The ratio of the maximum reconstructed absorption values of malignant to benign lesions is 1.7 when no prior was applied to the NIRFAST reconstruction. This ratio is improved to 2.3 when the US prior is applied. In contrast, the US-guided dual-zone mesh method still provides the highest malignant to benign ratio of 2.5 (Table 2).

Table 2

Ratio of maximum reconstructed absorption coefficients of malignant to benign.

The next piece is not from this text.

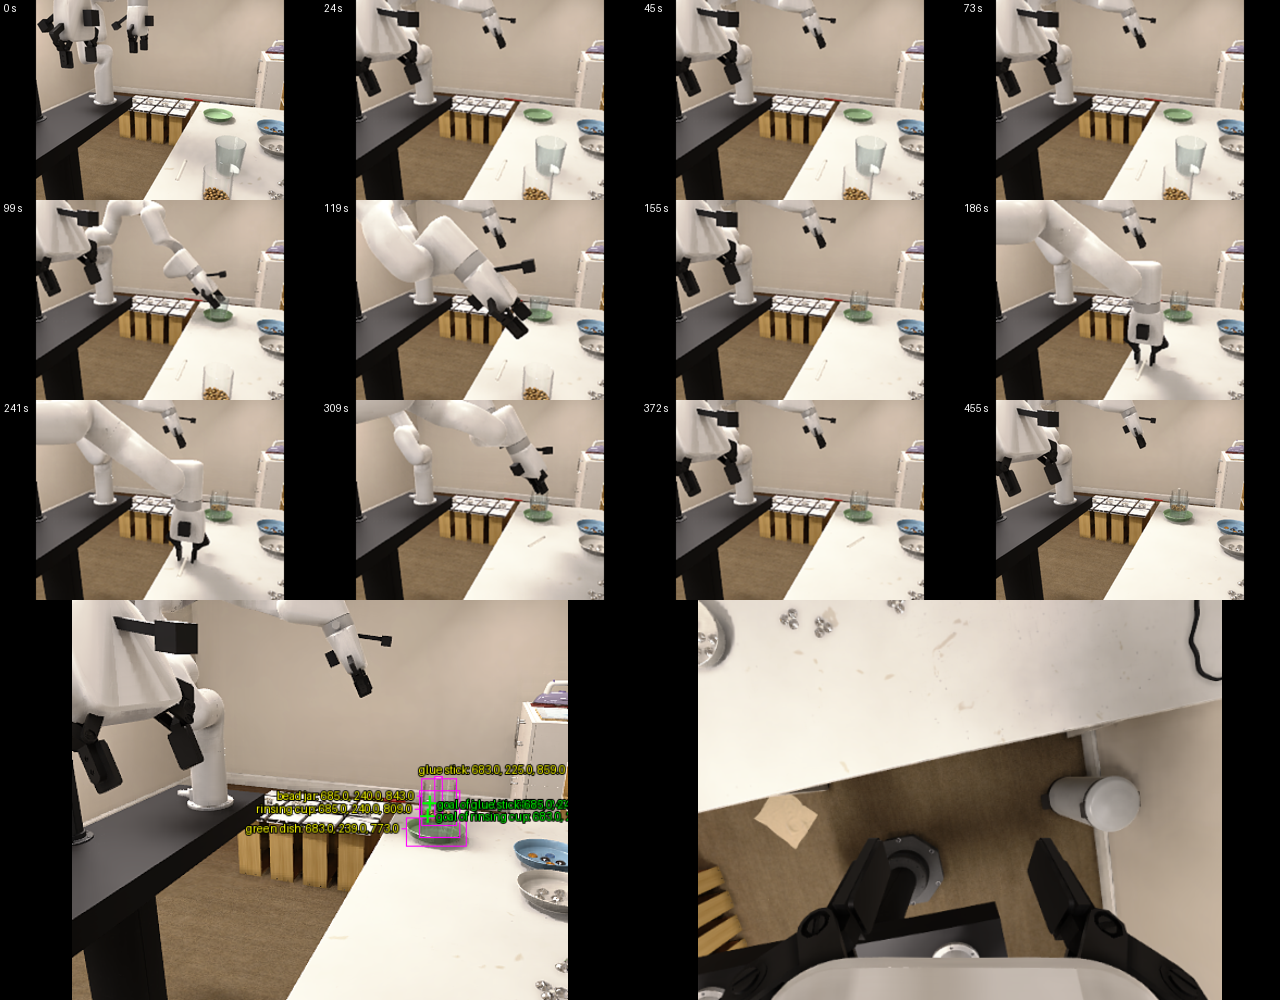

Figure 7(d) shows an example of an US B-scan of a suspicious lesion located in the left breast of a 56-year-old patient. The size measured by US is 1.8 cm in $x$-dimension. The biopsy result revealed high grade invasive ductal carcinoma. Using US-guided dual-zone reconstruction method, the reconstructed maximum absorption coefficient is $0.22{\mathrm{cm}}^{-1}$ [Fig. 7(a)]. Using NIRFAST with no-prior regularization [Fig. 7(b)] and US prior [Fig. 7(c)], the average maximum absorption coefficients reconstructed (with $\lambda =0.1$, 1, and 10) are 0.136 and $0.18{\mathrm{cm}}^{-1}$, respectively.

Fig. 7

Malignant lesion located in the left breast of a 56-year-old patient shown in ultrasound B-scan. Reconstructed absorption coefficient with (a) US-guided dual-zone mesh method, (b) no prior, and (c) US prior are shown for different regularization parameter $\lambda$.

Figure 8(d) shows another example of a suspicious lesion seen in the right breast of a 44-year-old patient. The size measured by US is 2.2 cm in $x$-dimension. Biopsy result revealed benign fibrocystic changes. The maximum reconstructed absorption coefficient is $0.101{\mathrm{cm}}^{-1}$ using the US-guided dual-zone reconstruction method. Similar results are obtained using NIRFAST with no prior and with US prior, the maximum absorption coefficients reconstructed (averaged for $\lambda =0.1$, 1, and 10) are 0.072 and $0.096{\mathrm{cm}}^{-1}$, respectively.

Fig. 8

A benign lesion in the right breast of a 44-year-old patient shown in ultrasound B-scan. Reconstructed absorption coefficient with (a) US-guided dual-zone mesh method, (b) no prior, and (c) US prior are shown for different regularization parameter $\lambda$.